Spain’s largest hotel chain, Melia, reported a 24% rise in full-year profit on Wednesday thanks to higher prices at its luxury resorts.
Melia’s annual net income of 200.2 million euros ($236 million) beat analyst expectations of 151.23 million euros in an LSEG forecast.
Revenue per room rose by 5.4% last year, down from 11% growth in 2024, but room rate increases played a bigger part in the company’s revenue than occupancy, Melia said.
Melia, which has focused on opening luxury hotels, expects room rates at its Spanish resorts to rise by about 5% this year, in line with revenue, CEO Gabriel Escarrer said last month.
Spain, the company’s main market, is expected to help to offset weaker sales in the Caribbean, with the world’s second-most visited country behind France on track to receive close to 100 million visitors in 2026.
Melia said bookings are up 11% from a year ago, even though Spanish airport operator Aena said on Wednesday that it expects the number of passengers travelling through its airports in Spain to grow at a slower pace than last year.
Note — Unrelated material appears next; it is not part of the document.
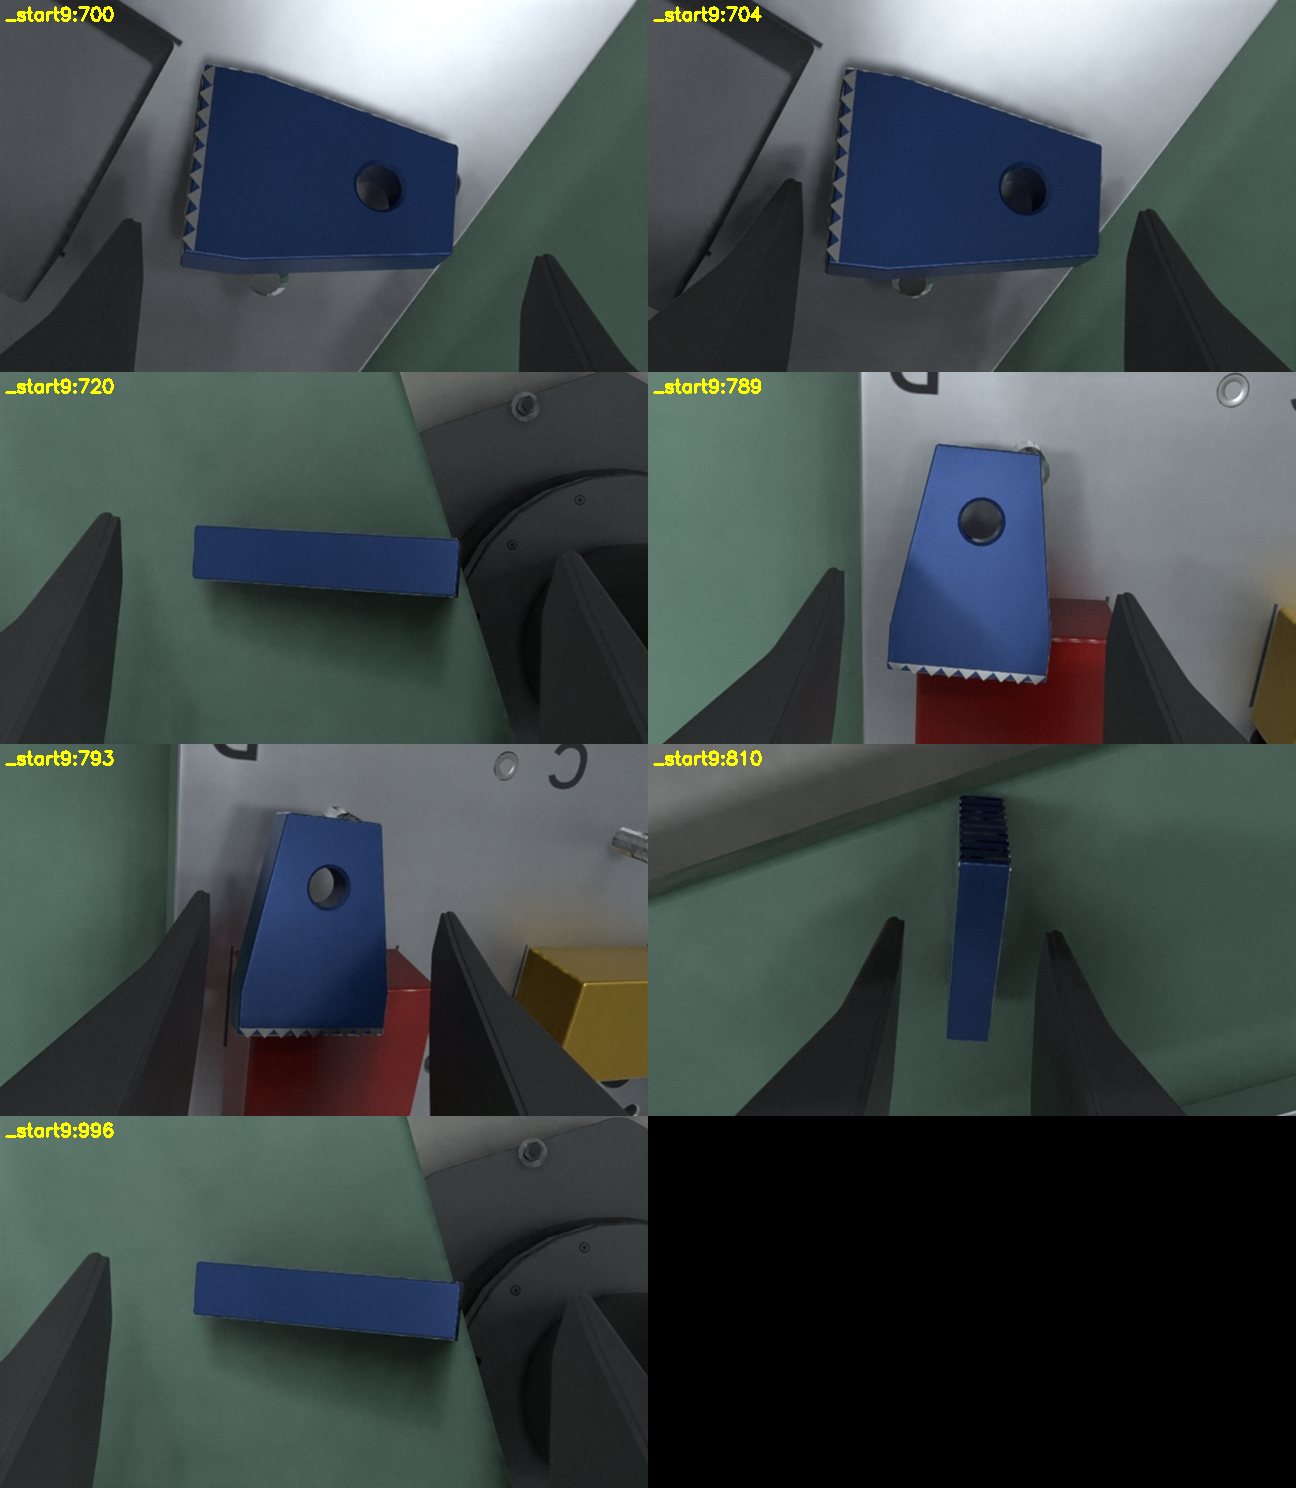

Melia’s hotels in Cuba and Mexico could be affected by economic and political crises in those countries, the company said in a statement.
Melia, the largest hotel chain in Cuba, closed three of its 30 hotels in the country to focus on better-equipped properties.
In Mexico, operations have not been affected by the violence that erupted hours after the killing of Mexican drug lord Nemesio Oseguera, the company said, adding that the outlook for 2026 could be affected in the short term.